It's shaping up to be a sweet harvest for Minnesota sugar beets

This fall's sugar beet harvest is shaping up to be exceptionally strong, which benefits farmers' bottom lines, the regional economy and your sweet tooth.

October 11, 2015 at 3:06AM

Minnesota sugar beet growers are looking at one of their best crops ever this fall, and they may even need to leave some of the harvest in the ground because of its abundance.

Success for the farmers means more delight for your sweet tooth because the sugar in ice cream, cereal, soda and thousands of other food products comes from sugar beets, not sugar cane. More than half the sugar produced in the United States comes from sugar beets, and Minnesota is by far the nation's leading producer of the homely but valuable tuber.
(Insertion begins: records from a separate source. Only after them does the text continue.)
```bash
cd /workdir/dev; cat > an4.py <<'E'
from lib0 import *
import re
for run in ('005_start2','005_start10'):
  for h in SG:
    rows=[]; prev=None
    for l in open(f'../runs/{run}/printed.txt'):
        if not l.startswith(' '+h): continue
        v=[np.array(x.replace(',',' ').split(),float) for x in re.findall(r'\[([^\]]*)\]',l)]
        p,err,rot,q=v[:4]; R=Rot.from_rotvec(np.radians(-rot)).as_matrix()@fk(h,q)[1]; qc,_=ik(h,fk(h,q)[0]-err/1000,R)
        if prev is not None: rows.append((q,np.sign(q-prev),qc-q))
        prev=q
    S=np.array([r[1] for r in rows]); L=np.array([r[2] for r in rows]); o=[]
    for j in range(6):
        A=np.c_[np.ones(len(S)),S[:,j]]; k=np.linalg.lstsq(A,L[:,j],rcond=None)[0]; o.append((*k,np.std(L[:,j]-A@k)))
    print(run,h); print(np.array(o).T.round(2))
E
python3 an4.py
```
October marks the frenetic harvest of the beet on about 635,000 acres in Minnesota and eastern North Dakota, as growers work through the day and into the night to pluck the beets out of the ground and get them onto trucks headed to factories. Once there, the beets, which are typically 2 pounds but range to the size of small melons, will sit in stockpiles more than 20 feet high and hundreds of feet long for weeks or even months, waiting to be processed into granulated sugar.

"It's a lot of movement, a lot of people and a lot of labor," said Tom Knudsen, vice president of agriculture at Minn-Dak Farmers Cooperative in Wahpeton, N.D. "It's crunch time."

Sugar beet growers this year are heartened that their crops are among the best in recent years, thanks largely to an early start to the growing season and adequate rains during the summer, said Mohamed Khan, professor and extension sugar beet specialist for North Dakota State University and the University of Minnesota.

"Right now, most of the factories are processing at full capacity," Khan said. "Word is we'll have one of the top three crops in terms of tonnage." Also key is the sugar content of the beets, he said, which is often between 16 and 18 percent.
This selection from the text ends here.